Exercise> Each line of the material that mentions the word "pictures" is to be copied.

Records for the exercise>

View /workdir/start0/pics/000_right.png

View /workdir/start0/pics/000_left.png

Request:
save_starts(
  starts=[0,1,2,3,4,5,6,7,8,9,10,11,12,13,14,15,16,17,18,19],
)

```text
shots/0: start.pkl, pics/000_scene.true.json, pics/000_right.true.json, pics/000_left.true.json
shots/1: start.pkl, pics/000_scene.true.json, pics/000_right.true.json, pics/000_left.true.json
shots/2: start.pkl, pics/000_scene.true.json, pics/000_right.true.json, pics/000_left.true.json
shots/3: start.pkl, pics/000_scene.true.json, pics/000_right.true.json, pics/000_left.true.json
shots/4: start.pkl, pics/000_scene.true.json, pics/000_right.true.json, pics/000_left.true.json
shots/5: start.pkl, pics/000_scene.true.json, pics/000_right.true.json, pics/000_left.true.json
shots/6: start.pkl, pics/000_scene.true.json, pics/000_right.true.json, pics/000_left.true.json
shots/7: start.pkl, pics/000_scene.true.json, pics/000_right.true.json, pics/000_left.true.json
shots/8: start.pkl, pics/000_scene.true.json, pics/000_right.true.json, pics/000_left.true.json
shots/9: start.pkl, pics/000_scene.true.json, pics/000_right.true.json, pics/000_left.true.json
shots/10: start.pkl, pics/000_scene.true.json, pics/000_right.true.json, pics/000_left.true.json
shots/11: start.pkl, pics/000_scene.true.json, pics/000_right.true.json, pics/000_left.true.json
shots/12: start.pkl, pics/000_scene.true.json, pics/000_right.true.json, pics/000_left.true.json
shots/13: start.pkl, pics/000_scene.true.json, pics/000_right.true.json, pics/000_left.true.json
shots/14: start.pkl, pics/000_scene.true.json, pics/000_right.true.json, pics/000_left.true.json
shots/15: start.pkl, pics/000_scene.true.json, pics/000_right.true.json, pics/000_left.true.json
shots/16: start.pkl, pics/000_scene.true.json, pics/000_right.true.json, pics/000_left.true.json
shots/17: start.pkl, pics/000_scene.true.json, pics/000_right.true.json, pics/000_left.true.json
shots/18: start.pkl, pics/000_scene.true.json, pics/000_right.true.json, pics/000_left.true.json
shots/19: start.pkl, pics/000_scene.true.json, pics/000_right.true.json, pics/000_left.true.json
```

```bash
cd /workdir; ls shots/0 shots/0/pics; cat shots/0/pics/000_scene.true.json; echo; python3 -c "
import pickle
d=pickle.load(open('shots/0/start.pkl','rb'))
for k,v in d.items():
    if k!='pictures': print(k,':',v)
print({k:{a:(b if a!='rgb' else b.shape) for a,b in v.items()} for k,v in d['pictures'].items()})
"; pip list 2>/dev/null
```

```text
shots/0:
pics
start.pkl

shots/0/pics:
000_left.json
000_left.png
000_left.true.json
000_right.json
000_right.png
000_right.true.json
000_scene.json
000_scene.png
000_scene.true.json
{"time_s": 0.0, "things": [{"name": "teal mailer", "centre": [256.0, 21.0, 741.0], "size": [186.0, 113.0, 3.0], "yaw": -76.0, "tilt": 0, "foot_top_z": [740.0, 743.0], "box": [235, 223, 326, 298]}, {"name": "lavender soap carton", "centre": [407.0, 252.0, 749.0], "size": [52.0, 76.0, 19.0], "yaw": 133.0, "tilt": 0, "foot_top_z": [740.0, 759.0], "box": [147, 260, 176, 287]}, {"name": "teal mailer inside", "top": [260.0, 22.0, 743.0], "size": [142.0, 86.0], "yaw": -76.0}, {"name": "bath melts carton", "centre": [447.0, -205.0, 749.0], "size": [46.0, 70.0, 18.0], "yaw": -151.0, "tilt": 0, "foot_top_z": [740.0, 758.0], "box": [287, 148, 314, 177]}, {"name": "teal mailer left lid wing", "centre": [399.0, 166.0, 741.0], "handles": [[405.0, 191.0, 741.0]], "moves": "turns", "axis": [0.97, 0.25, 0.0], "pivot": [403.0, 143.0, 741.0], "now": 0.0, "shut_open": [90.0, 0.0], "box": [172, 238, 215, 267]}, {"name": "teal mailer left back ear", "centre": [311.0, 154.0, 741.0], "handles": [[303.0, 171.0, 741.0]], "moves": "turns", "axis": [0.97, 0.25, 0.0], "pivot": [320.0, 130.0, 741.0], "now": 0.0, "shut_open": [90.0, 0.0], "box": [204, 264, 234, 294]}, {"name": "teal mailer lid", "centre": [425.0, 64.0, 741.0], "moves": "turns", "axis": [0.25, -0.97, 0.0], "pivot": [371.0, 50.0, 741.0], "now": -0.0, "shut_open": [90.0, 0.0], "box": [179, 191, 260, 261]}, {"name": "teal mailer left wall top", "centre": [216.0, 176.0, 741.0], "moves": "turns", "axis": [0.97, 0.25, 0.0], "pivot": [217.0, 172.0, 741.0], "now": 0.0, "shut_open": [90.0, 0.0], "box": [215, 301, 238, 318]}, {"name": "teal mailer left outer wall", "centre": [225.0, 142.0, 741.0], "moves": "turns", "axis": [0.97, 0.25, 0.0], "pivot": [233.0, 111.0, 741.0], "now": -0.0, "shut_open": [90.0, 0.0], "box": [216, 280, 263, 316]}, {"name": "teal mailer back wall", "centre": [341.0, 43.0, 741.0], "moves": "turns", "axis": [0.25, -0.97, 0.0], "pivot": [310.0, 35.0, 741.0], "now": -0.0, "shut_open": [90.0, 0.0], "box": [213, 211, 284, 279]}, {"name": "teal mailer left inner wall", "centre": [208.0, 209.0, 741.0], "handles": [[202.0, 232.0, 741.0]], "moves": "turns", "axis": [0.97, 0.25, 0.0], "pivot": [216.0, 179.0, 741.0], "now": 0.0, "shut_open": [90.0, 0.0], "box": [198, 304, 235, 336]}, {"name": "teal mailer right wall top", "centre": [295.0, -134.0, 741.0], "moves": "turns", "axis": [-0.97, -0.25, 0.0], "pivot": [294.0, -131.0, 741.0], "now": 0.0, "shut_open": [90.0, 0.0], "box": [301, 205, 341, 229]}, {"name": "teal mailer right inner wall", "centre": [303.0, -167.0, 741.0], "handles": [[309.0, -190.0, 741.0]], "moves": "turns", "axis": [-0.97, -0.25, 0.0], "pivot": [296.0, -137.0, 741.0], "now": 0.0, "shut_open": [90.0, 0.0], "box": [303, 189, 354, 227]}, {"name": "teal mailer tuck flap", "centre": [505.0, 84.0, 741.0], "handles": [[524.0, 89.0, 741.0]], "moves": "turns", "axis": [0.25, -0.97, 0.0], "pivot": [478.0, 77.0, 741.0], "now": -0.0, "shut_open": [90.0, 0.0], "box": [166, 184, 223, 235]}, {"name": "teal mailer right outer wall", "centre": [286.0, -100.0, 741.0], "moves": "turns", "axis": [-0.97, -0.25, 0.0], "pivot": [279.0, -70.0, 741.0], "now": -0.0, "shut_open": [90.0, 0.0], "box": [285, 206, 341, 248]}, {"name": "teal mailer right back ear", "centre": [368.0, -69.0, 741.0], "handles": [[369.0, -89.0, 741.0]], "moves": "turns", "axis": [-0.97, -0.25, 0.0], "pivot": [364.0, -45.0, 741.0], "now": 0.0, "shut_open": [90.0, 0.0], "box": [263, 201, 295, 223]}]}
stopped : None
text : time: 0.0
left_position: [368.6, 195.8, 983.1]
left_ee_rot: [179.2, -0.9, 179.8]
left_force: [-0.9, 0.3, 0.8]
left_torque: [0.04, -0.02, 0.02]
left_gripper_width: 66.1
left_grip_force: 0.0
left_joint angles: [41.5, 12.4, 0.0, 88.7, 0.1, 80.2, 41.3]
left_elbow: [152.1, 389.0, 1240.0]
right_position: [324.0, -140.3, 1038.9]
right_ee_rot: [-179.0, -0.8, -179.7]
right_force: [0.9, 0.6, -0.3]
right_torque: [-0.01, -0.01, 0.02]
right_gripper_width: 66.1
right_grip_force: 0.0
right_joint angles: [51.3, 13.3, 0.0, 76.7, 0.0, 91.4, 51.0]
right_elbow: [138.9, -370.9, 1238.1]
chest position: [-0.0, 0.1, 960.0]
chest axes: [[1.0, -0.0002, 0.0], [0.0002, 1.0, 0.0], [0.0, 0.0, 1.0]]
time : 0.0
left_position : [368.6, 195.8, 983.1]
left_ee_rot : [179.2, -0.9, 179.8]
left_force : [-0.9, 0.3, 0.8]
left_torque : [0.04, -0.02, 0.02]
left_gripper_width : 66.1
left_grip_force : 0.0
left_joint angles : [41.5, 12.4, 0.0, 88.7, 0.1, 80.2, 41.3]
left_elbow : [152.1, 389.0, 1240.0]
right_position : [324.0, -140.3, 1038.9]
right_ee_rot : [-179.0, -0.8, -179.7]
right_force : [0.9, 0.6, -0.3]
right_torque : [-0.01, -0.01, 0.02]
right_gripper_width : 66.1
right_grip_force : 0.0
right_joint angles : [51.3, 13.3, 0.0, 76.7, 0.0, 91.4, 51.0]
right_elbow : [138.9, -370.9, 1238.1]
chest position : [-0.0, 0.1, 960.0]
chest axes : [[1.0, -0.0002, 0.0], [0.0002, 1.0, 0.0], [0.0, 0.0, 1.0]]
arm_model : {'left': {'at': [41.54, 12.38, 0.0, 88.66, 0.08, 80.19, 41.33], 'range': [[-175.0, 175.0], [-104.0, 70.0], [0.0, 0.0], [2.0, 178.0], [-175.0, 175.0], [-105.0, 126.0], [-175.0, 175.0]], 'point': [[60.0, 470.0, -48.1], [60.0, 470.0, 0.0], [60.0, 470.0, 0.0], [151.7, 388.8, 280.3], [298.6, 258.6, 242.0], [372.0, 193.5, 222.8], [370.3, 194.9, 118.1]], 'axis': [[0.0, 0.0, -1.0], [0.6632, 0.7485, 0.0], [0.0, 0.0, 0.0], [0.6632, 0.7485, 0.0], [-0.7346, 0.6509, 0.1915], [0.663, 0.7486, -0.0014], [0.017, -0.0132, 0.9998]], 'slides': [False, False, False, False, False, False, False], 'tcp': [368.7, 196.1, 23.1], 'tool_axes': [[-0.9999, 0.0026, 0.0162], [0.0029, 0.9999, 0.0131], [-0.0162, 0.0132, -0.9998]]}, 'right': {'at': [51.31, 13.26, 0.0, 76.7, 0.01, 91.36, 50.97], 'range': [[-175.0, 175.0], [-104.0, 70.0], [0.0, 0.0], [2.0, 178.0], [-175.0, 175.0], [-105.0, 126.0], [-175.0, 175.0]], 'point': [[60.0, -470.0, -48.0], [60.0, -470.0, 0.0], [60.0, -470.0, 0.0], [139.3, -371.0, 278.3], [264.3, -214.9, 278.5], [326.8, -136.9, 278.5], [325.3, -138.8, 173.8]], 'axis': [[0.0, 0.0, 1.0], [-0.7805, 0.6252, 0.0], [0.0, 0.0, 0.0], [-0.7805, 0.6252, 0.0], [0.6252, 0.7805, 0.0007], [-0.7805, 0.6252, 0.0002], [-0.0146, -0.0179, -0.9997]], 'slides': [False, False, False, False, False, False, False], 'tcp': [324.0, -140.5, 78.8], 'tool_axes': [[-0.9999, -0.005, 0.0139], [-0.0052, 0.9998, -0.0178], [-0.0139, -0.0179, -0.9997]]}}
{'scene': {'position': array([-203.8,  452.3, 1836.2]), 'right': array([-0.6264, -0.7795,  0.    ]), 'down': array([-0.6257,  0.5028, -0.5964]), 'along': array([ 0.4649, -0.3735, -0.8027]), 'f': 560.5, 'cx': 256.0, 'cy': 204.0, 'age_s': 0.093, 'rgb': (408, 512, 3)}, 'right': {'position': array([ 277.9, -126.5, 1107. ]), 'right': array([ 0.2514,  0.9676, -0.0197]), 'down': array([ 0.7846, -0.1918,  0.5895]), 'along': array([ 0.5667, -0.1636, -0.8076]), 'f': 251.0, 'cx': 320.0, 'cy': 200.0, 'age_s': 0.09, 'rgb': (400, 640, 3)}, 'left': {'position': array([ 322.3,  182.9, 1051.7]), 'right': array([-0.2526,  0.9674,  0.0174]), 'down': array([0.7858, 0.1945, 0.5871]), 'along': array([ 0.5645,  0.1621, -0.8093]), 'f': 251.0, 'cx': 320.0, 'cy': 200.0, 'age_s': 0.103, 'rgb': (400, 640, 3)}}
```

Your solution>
    if k!='pictures': print(k,':',v)
print({k:{a:(b if a!='rgb' else b.shape) for a,b in v.items()} for k,v in d['pictures'].items()})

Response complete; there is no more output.